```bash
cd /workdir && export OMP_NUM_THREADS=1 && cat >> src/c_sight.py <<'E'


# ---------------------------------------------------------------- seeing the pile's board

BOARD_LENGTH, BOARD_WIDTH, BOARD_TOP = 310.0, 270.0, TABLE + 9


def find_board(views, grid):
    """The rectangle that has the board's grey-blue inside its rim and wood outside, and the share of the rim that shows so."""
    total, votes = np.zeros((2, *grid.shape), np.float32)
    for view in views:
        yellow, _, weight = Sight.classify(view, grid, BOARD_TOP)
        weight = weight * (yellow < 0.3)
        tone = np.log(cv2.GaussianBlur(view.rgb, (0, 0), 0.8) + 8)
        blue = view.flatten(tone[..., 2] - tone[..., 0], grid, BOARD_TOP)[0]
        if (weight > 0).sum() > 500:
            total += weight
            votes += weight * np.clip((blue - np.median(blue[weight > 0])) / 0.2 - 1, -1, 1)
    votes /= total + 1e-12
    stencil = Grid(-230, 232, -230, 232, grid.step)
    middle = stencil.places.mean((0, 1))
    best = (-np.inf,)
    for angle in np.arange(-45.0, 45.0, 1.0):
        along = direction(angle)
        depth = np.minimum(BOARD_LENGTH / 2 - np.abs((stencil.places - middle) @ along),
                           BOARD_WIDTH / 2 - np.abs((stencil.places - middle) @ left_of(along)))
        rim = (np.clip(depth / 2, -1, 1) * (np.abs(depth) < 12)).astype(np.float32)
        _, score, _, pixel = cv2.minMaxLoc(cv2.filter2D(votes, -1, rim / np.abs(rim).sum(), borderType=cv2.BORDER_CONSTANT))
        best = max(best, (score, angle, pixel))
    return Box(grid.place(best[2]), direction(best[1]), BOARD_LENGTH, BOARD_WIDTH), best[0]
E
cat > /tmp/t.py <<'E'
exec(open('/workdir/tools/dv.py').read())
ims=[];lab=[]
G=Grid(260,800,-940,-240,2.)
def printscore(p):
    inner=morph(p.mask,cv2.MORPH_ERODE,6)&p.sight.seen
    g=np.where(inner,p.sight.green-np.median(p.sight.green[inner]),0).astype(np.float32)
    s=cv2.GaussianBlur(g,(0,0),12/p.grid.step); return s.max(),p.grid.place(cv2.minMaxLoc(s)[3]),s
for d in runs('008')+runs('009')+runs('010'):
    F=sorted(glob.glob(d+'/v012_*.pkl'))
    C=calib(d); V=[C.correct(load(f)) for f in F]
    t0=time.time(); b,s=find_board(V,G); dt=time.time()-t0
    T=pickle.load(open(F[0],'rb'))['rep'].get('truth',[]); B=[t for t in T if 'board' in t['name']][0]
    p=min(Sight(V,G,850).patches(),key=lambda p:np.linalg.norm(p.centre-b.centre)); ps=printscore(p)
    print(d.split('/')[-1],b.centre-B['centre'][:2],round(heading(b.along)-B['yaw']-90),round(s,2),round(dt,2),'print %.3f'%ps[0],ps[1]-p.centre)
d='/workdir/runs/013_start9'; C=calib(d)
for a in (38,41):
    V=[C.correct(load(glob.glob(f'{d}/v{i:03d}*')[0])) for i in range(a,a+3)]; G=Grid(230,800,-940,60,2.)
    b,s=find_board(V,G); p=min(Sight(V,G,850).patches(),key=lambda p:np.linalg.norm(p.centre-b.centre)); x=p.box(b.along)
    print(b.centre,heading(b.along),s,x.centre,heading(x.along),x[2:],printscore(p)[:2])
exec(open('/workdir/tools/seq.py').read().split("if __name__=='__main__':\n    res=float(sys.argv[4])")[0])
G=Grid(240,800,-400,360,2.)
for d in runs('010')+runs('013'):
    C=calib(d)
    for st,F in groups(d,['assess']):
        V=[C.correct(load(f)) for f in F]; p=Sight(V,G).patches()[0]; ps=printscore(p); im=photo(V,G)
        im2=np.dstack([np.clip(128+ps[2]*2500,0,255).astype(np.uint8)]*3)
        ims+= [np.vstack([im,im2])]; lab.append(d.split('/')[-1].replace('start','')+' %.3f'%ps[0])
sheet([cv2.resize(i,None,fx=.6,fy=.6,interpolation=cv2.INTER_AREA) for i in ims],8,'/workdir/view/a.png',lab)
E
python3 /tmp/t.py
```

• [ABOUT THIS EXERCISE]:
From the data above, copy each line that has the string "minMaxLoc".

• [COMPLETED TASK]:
        _, score, _, pixel = cv2.minMaxLoc(cv2.filter2D(votes, -1, rim / np.abs(rim).sum(), borderType=cv2.BORDER_CONSTANT))
    s=cv2.GaussianBlur(g,(0,0),12/p.grid.step); return s.max(),p.grid.place(cv2.minMaxLoc(s)[3]),s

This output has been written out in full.